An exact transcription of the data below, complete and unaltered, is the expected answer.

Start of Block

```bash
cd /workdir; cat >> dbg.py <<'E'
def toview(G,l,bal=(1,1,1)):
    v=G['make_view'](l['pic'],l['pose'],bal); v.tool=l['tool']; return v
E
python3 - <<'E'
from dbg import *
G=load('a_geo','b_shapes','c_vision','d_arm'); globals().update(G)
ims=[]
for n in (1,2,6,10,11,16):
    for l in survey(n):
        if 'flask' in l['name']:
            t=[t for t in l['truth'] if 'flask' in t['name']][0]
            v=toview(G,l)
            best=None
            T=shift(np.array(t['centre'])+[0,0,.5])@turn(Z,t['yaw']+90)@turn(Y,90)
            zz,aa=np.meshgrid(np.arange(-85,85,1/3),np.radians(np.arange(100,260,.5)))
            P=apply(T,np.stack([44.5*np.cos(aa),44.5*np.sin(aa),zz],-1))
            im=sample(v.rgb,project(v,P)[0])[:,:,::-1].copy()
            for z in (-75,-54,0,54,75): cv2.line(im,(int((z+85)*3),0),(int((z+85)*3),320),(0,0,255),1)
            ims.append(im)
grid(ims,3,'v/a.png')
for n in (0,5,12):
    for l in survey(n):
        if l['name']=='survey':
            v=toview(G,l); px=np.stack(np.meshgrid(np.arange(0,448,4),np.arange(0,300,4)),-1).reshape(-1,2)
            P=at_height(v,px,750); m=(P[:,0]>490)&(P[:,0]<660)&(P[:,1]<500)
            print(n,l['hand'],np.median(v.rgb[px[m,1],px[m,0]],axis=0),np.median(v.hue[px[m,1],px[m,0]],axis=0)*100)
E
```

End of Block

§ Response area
```bash
cd /workdir; cat >> dbg.py <<'E'
def toview(G,l,bal=(1,1,1)):
    v=G['make_view'](l['pic'],l['pose'],bal); v.tool=l['tool']; return v
E
python3 - <<'E'
from dbg import *
G=load('a_geo','b_shapes','c_vision','d_arm'); globals().update(G)
ims=[]
for n in (1,2,6,10,11,16):
    for l in survey(n):
        if 'flask' in l['name']:
            t=[t for t in l['truth'] if 'flask' in t['name']][0]
            v=toview(G,l)
            best=None
            T=shift(np.array(t['centre'])+[0,0,.5])@turn(Z,t['yaw']+90)@turn(Y,90)
            zz,aa=np.meshgrid(np.arange(-85,85,1/3),np.radians(np.arange(100,260,.5)))
            P=apply(T,np.stack([44.5*np.cos(aa),44.5*np.sin(aa),zz],-1))
            im=sample(v.rgb,project(v,P)[0])[:,:,::-1].copy()
            for z in (-75,-54,0,54,75): cv2.line(im,(int((z+85)*3),0),(int((z+85)*3),320),(0,0,255),1)
            ims.append(im)
grid(ims,3,'v/a.png')
for n in (0,5,12):
    for l in survey(n):
        if l['name']=='survey':
            v=toview(G,l); px=np.stack(np.meshgrid(np.arange(0,448,4),np.arange(0,300,4)),-1).reshape(-1,2)
            P=at_height(v,px,750); m=(P[:,0]>490)&(P[:,0]<660)&(P[:,1]<500)
            print(n,l['hand'],np.median(v.rgb[px[m,1],px[m,0]],axis=0),np.median(v.hue[px[m,1],px[m,0]],axis=0)*100)
E
```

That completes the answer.